Il Comune – invece di rispondere, come hanno fatto le assistenti sociali, che la casa non è una competenza del loro ufficio – può farsi carico di assistenza temporanea; magari non è nemmeno questione di soldi, ma di aiutare persone poco esperte a trovare e gestire l’ingresso in un nuovo alloggio. Servirebbe un ufficio che, previa la massima trasparenza, possa dare su due piedi piccoli aiuti pratici o economici a persone che si trovano all’interno di una serie di condizioni predefinite – senza casa e senza lavoro, innanzi tutto anziani, senza dipendenze e senza pendenze penali.

Resta comunque la questione di fondo: ha senso che a Torino esistano 50.000 alloggi vuoti e contemporaneamente persone che letteralmente muoiono di stenti per strada? Ovviamente no, ma domanda e offerta non si incontrano; il Comune, pur provandoci, non ha soldi per pagare affitti anche calmierati per tutti quelli che non hanno una casa (e tantomeno per costruire un numero apprezzabile di case popolari); i proprietari, in assenza di offerte di mercato, preferiscono tenere sfitte le case proprio per la paura di non riuscire più a cacciare gli inquilini, e per i nuovi quartieri c’è anche la paura di “svalutare la zona” accogliendo inquilini squattrinati.

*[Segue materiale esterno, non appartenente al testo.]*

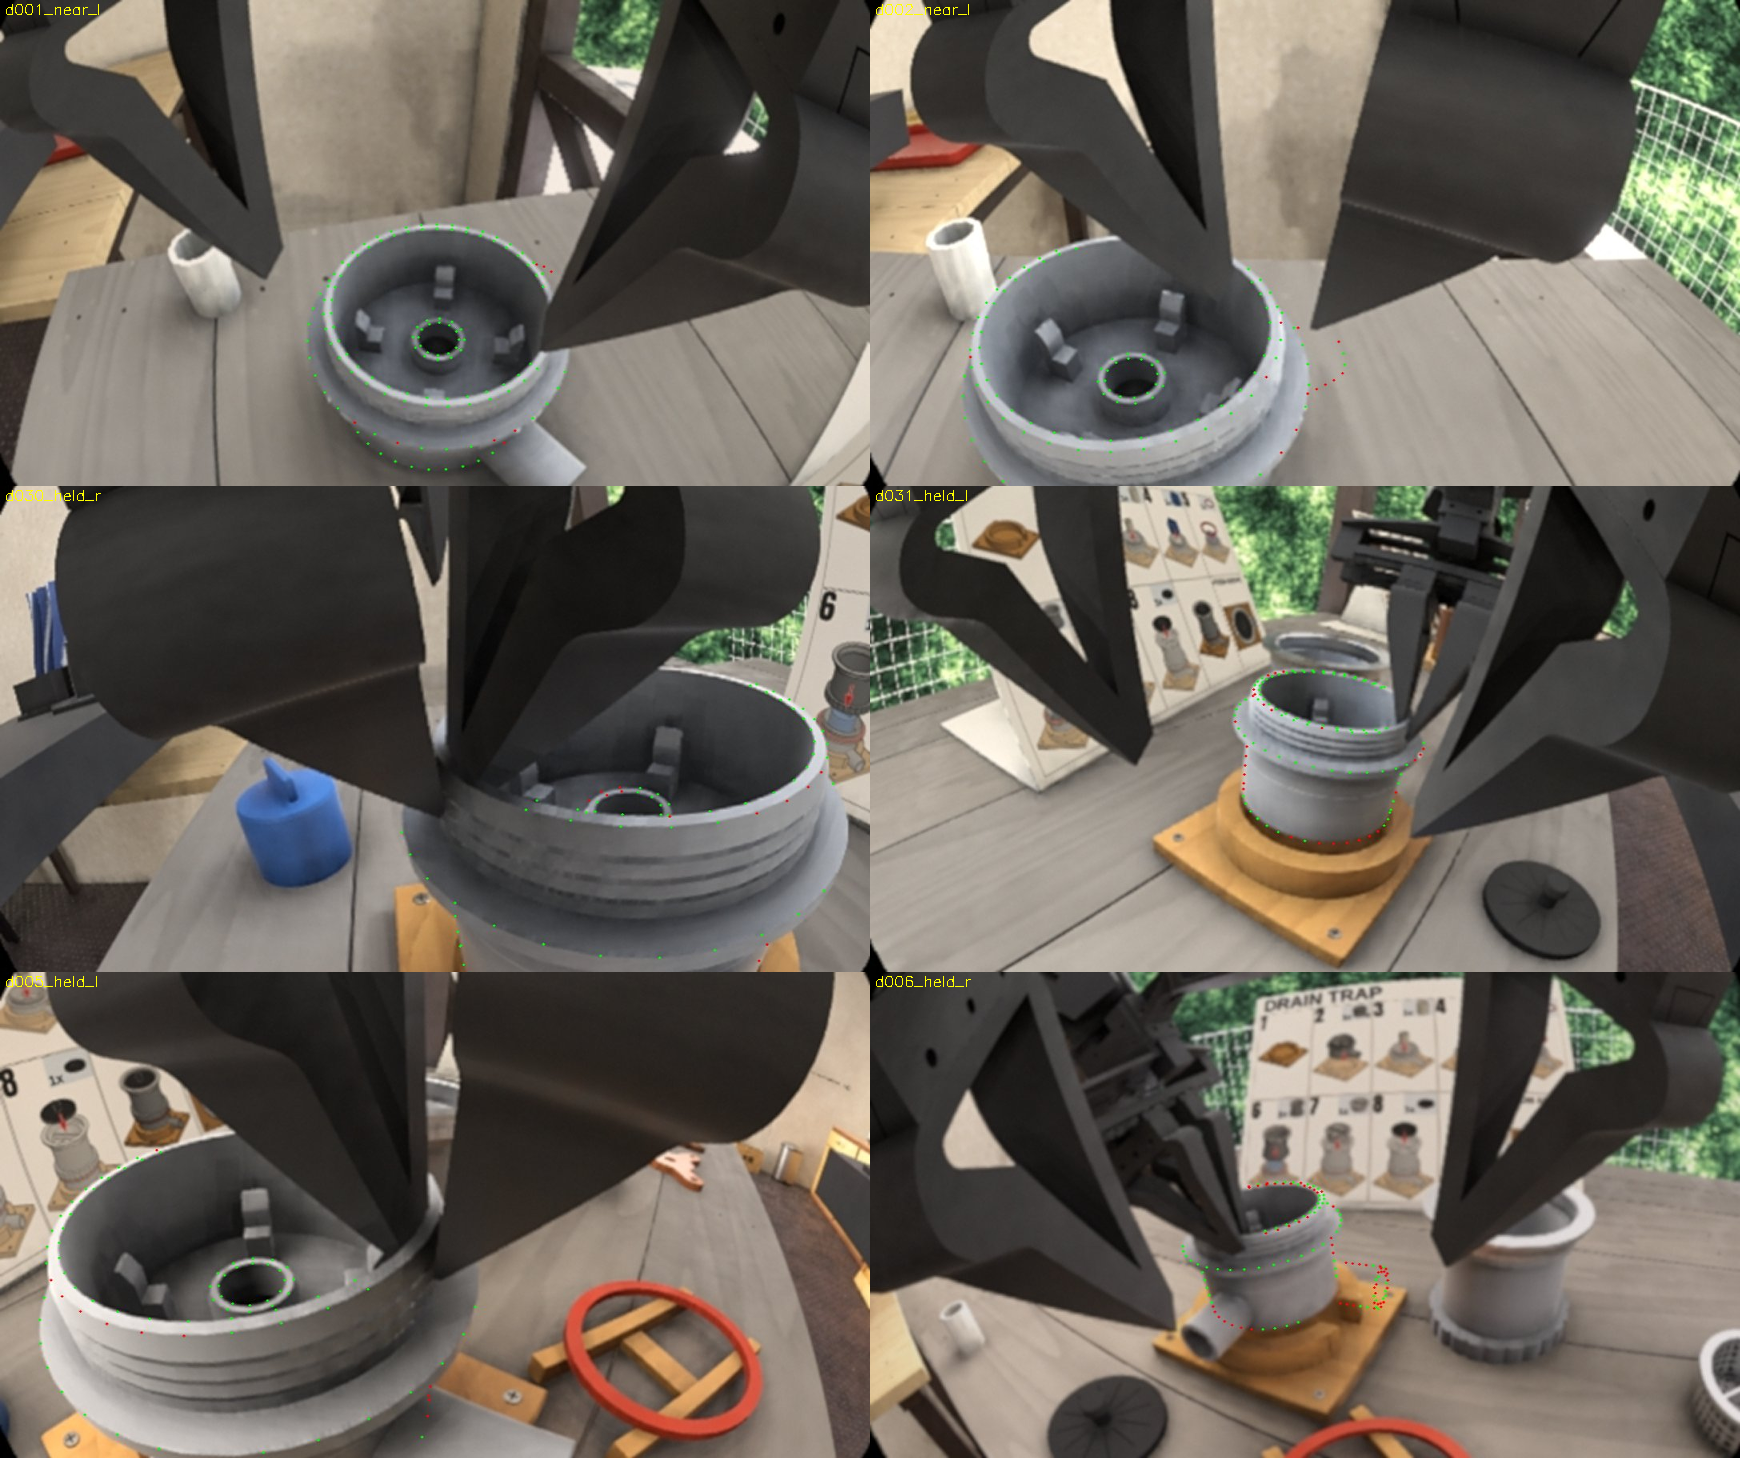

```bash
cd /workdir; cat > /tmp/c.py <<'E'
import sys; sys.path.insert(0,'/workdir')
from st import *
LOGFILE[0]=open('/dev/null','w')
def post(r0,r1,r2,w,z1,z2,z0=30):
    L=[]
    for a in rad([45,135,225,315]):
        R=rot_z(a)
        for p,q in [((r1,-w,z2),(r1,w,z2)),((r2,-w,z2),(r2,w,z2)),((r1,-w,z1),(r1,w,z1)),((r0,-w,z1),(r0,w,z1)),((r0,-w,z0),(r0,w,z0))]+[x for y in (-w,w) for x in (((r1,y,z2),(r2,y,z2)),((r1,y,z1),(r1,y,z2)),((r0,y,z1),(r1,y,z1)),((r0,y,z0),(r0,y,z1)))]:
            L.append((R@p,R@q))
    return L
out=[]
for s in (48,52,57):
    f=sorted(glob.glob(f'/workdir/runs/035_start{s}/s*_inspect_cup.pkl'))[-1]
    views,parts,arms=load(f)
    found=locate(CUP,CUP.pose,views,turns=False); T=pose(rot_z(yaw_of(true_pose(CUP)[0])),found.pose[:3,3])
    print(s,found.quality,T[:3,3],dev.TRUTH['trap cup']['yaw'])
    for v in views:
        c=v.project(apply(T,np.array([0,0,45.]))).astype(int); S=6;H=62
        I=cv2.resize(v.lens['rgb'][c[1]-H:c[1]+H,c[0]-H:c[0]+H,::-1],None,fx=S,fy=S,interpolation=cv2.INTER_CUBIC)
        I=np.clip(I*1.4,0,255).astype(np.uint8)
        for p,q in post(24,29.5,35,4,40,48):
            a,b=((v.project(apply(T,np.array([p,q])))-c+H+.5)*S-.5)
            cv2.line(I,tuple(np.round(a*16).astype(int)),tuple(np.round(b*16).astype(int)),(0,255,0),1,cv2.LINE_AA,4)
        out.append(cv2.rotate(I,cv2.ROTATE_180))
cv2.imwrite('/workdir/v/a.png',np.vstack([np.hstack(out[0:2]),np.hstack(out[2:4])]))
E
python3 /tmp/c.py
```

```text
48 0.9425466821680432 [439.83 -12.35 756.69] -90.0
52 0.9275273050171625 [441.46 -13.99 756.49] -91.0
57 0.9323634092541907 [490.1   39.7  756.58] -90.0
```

Nel lungo periodo bisognerebbe arrivare, a livello nazionale, a una legge che permetta di recuperare forzosamente almeno gli stabili lasciati in abbandono, che già sarebbero sufficienti a tamponare l’emergenza. Nel breve, quel che si può fare è assumersi ognuno la propria responsabilità; i proprietari potrebbero arrivare ad accettare affitti stracciati in cambio di garanzie assicurative su possibili danni e legali sugli sfratti; le fondazioni bancarie potrebbero metterci dei soldi. Il Comune dovrebbe essere efficiente nell’individuare e gestire i singoli casi, nel fornire soluzioni tampone per i periodi di passaggio, nel sollecitare le altre istituzioni a fare la propria parte.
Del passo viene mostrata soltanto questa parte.